Our Crash Was Not An Accident

Are you aware that Death by Motor Vehicle is one of the leading causes of death?

Note: While taking classes at the University of Michigan in 1979 for my Master of Public Health degree in Health Behavior & Health Education, one of the things I learned, which has stuck with me, is that fear is not always the best motivator for changing behavior. In other words, knowing that something you do could end your life or that of someone else doesn’t necessarily change our actions. It doesn’t always sink in.

That needs to be kept in mind as we attempt to encourage better driving behavior.

You can do it! Ignore your phone until you can safely answer it.

You can do it! Ignore your phone until you can safely answer it. Mary recorded herself for my ringtone. She wanted to be famous. While she might not have died from distracted driving (we don’t know what made the truck driver crash into our car), I think that she would have liked to be known for helping others to drive more safely.

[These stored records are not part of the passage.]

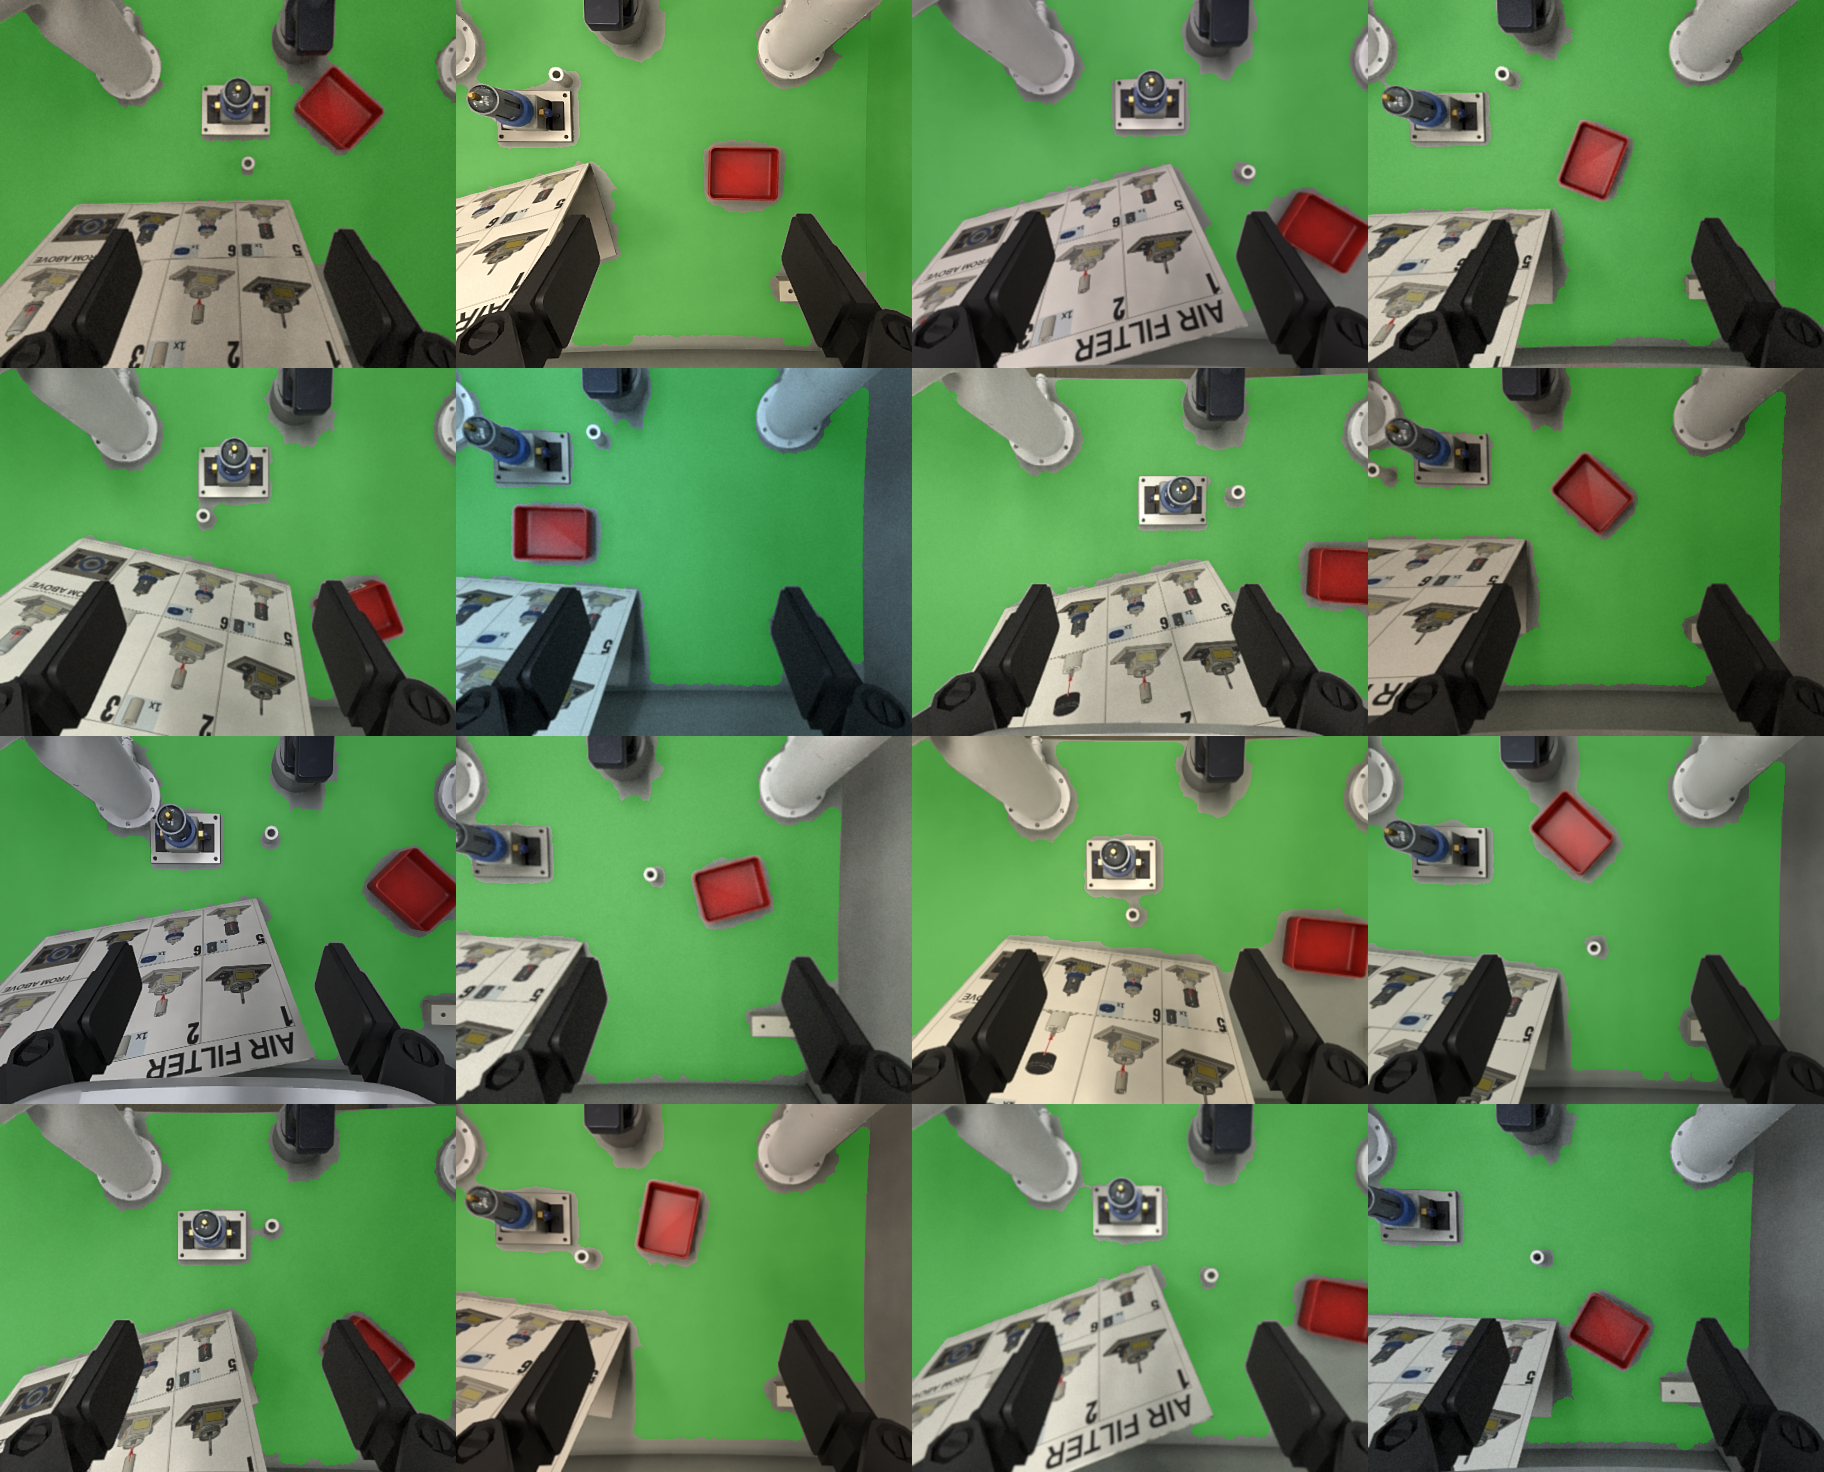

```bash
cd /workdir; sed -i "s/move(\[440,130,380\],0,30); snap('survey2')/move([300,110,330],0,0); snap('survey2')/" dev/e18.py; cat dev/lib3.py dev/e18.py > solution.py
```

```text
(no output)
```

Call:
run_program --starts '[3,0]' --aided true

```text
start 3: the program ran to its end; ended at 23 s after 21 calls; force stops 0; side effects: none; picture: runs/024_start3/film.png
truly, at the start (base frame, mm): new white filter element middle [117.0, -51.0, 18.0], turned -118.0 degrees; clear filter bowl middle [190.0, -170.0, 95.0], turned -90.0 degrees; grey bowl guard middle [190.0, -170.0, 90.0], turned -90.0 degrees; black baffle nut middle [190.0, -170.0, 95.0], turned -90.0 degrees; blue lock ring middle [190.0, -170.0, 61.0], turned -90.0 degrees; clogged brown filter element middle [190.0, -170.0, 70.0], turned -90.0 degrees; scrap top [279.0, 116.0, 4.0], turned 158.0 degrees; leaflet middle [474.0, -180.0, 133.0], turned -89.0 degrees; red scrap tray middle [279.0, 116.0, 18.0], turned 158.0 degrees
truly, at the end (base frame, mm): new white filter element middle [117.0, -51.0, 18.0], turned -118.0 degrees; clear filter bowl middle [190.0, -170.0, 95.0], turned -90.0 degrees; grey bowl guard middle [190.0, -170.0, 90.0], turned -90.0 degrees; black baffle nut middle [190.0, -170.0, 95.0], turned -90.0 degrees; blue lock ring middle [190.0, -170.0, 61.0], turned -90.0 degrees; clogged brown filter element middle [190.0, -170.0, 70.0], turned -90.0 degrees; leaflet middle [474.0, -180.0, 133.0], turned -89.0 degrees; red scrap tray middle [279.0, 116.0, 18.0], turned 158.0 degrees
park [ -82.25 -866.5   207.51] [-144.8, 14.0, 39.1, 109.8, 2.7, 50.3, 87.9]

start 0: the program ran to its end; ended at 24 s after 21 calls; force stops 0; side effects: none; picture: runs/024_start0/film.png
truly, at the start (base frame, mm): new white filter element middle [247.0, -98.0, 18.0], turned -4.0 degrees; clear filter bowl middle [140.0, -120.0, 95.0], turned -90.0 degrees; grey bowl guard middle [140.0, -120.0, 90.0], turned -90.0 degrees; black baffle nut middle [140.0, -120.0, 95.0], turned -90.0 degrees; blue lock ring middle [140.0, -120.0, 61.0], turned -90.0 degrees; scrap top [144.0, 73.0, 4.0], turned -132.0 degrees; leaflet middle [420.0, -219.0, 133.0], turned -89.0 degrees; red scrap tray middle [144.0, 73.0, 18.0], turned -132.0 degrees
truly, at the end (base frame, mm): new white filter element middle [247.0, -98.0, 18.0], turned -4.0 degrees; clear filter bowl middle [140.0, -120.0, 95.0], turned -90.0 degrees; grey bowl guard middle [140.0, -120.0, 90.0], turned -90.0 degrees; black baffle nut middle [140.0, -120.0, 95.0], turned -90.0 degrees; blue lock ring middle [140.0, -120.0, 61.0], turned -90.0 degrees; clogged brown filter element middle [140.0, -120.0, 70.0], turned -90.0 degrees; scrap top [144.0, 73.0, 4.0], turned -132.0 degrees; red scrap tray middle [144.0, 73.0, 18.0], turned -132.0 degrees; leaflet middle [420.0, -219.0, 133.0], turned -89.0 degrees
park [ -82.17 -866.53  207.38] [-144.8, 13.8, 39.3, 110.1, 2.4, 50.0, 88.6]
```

(Photos taken from various stages of Mary’s life.) http://annaleahmary.com/about/

If more people drove stick shift cars, would they be more focused on driving & less distracted?

Interesting thought: I just read an article which made me think,  If more people drove stick shift cars, would they be more focused on driving & less distracted?

http://www.theguardian.com/business/2015/aug/18/cars-manual-transmission-stick-shift-automatic?CMP=edit_2221

Making the transmission automatic took a step out of the driving process, and in exchange, drivers lost touch with the reality of what driving is: shoving a 4,000 lb brick through space with consequences. Driving while doing something else isn’t like letting go of your handlebars while riding a bike. It’s like operating a missile without paying attention to where it’s going.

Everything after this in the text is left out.